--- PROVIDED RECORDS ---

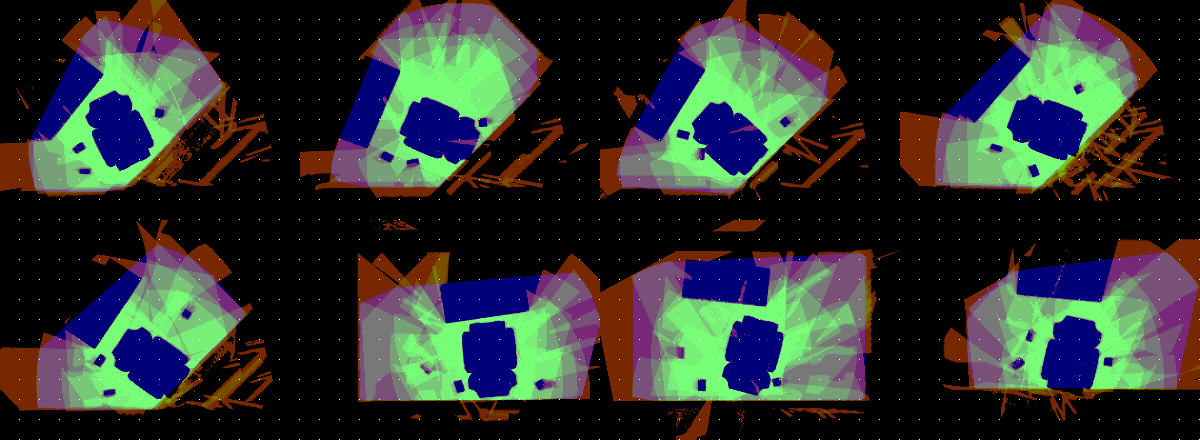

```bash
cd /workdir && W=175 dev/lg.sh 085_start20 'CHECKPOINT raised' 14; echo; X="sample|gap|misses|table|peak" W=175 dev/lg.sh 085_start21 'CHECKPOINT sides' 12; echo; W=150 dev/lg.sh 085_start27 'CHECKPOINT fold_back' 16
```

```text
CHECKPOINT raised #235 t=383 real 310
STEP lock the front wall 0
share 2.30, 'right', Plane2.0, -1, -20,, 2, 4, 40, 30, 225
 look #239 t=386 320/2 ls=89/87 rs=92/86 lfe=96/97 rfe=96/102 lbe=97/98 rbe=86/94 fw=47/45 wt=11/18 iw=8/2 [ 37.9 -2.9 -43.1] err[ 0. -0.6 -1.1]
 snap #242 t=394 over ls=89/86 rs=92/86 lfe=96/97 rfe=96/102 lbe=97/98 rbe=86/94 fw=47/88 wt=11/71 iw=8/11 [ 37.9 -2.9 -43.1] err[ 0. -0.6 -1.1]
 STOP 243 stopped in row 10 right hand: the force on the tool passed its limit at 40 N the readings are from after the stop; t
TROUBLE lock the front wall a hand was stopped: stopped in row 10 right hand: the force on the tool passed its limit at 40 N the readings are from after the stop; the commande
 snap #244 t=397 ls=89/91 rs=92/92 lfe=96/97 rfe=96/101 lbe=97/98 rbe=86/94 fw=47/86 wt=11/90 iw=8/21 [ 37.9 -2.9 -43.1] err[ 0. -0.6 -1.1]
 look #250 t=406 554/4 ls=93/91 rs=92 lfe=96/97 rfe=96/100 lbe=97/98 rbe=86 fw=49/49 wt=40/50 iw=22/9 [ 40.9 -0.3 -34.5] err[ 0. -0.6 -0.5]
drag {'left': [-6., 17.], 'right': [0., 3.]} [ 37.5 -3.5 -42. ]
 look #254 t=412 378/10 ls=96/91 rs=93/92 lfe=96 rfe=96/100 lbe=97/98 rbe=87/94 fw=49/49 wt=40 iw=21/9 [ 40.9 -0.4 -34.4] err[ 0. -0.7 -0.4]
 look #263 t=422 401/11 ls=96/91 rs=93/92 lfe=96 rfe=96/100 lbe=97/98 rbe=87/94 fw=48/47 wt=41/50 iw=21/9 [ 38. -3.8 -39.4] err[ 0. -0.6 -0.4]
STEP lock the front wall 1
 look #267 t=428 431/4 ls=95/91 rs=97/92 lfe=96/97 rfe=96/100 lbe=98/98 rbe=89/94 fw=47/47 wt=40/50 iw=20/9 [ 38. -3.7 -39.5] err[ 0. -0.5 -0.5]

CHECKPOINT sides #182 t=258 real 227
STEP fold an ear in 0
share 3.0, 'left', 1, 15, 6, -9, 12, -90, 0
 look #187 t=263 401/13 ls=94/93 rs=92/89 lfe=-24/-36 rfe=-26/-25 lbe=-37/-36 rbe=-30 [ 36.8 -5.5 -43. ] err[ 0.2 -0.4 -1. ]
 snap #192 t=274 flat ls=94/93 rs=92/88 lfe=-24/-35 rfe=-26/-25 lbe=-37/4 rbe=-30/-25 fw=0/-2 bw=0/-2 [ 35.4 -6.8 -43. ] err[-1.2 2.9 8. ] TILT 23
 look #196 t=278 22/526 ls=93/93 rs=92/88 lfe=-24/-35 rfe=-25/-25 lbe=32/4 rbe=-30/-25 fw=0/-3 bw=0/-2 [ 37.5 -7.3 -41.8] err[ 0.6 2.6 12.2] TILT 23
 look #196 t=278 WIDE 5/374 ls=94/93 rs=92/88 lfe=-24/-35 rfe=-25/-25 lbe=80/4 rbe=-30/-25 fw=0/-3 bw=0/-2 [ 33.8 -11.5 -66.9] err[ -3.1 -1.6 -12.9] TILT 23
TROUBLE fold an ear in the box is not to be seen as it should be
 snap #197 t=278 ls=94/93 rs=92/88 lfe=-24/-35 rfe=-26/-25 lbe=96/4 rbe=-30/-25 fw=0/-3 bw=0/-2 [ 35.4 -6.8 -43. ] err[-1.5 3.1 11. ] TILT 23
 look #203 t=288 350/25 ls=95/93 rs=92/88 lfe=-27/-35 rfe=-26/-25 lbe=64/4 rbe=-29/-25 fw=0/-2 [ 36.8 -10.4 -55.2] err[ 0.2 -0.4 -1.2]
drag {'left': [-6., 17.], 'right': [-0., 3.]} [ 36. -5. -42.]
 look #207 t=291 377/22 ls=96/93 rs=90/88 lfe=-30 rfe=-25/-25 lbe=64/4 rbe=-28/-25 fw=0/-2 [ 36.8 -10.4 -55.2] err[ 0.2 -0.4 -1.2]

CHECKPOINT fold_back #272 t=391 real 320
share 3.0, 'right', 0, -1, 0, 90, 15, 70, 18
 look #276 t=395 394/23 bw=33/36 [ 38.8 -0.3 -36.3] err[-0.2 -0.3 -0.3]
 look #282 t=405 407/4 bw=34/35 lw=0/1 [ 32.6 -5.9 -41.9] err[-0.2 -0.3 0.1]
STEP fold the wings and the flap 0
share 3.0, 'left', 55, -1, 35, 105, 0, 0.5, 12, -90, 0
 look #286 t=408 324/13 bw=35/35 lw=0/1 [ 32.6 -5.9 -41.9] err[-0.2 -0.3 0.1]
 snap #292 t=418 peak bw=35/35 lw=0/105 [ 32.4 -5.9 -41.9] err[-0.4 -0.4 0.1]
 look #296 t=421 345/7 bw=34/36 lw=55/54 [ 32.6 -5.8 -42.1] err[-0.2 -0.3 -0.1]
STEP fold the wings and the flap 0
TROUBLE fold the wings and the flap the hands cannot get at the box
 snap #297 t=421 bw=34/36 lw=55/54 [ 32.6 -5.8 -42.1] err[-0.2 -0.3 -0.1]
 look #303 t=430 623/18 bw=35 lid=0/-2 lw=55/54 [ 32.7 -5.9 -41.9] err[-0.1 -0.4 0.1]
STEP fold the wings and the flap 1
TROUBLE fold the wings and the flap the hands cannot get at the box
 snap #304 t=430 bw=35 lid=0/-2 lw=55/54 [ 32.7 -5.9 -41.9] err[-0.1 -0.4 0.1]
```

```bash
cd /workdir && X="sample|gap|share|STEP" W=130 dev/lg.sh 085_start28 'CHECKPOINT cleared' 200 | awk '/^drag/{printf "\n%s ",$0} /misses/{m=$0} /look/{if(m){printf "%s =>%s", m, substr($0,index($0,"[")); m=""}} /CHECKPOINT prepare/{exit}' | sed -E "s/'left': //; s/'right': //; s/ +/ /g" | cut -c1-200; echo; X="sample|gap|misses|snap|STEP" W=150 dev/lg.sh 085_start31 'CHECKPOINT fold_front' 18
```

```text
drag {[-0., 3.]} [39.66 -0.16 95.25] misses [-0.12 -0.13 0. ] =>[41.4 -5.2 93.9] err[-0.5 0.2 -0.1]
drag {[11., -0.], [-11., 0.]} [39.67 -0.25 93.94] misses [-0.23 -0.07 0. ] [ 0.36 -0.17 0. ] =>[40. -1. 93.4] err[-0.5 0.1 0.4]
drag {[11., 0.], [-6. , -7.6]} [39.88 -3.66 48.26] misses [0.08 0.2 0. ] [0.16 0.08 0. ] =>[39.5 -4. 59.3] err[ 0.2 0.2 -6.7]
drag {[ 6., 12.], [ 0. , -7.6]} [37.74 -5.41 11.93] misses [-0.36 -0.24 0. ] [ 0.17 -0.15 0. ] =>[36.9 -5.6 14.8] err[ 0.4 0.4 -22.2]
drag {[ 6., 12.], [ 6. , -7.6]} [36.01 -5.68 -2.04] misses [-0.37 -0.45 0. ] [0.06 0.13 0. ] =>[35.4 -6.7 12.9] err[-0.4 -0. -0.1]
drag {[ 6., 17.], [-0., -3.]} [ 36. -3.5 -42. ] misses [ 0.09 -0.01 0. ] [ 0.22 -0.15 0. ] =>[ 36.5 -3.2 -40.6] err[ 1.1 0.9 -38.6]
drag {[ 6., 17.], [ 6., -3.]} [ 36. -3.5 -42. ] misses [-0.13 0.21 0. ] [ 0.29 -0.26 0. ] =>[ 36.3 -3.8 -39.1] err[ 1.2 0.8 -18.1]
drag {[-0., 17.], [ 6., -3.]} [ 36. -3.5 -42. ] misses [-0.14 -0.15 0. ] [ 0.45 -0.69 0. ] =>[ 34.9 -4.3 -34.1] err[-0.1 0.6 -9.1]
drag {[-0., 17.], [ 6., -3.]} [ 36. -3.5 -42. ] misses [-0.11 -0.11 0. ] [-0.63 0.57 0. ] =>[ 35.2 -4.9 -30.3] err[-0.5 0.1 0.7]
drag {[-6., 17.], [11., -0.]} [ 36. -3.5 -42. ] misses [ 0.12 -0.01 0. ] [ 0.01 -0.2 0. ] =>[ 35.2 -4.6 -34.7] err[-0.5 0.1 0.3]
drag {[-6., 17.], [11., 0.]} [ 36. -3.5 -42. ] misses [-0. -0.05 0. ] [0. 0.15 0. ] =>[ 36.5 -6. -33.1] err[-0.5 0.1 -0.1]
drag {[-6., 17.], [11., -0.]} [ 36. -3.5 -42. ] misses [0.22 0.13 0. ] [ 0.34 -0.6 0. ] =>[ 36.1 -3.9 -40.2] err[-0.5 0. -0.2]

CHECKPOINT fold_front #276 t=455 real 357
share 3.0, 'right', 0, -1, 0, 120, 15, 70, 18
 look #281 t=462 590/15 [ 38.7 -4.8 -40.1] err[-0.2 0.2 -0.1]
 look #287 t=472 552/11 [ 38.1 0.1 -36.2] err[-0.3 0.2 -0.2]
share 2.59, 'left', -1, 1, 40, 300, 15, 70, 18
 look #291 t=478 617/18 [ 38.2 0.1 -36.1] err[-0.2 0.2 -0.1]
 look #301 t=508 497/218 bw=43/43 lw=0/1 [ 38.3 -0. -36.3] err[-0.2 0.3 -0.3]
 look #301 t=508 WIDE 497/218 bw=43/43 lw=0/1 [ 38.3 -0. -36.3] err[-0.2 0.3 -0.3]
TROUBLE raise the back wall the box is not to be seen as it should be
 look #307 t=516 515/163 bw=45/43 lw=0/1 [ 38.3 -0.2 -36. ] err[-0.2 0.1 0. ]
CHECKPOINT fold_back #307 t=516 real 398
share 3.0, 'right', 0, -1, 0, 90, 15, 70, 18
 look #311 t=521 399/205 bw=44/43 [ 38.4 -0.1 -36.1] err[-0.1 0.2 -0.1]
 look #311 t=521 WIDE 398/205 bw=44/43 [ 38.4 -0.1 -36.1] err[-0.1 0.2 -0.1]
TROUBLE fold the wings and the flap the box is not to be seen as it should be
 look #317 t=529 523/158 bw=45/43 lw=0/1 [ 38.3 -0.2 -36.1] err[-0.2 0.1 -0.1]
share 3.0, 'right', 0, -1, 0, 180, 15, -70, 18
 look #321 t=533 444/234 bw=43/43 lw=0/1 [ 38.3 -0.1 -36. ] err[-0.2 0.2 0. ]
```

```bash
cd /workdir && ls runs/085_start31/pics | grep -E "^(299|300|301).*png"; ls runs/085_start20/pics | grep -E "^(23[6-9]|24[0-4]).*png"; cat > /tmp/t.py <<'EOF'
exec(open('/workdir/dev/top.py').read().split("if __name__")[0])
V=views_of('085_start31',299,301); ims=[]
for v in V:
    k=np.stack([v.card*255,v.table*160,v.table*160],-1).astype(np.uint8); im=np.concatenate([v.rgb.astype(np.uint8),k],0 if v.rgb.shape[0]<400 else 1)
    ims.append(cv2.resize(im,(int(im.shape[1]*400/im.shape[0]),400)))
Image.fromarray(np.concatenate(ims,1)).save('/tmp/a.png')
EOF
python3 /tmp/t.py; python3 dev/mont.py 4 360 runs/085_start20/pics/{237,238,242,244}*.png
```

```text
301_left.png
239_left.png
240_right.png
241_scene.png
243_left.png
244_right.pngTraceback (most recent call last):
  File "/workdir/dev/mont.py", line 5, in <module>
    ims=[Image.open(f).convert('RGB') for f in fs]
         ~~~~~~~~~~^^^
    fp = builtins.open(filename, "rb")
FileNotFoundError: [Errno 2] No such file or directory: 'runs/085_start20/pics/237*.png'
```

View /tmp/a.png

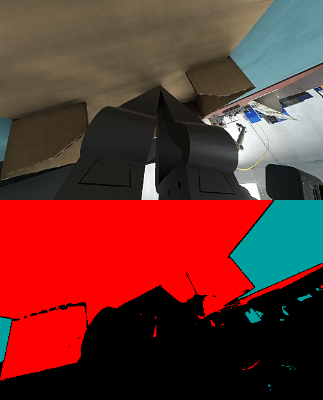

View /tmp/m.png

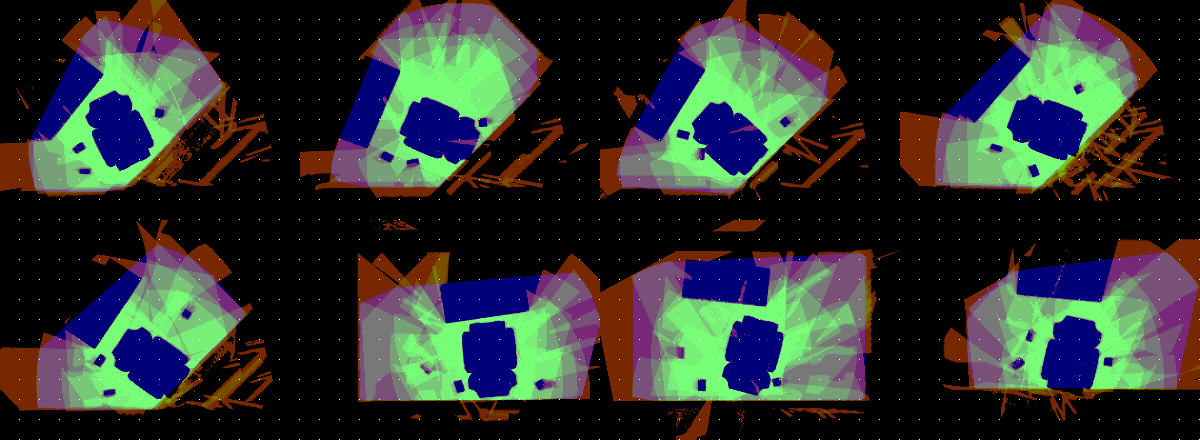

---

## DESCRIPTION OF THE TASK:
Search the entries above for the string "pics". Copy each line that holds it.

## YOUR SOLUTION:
cd /workdir && ls runs/085_start31/pics | grep -E "^(299|300|301).*png"; ls runs/085_start20/pics | grep -E "^(23[6-9]|24[0-4]).*png"; cat > /tmp/t.py <<'EOF'
python3 /tmp/t.py; python3 dev/mont.py 4 360 runs/085_start20/pics/{237,238,242,244}*.png
FileNotFoundError: [Errno 2] No such file or directory: 'runs/085_start20/pics/237*.png'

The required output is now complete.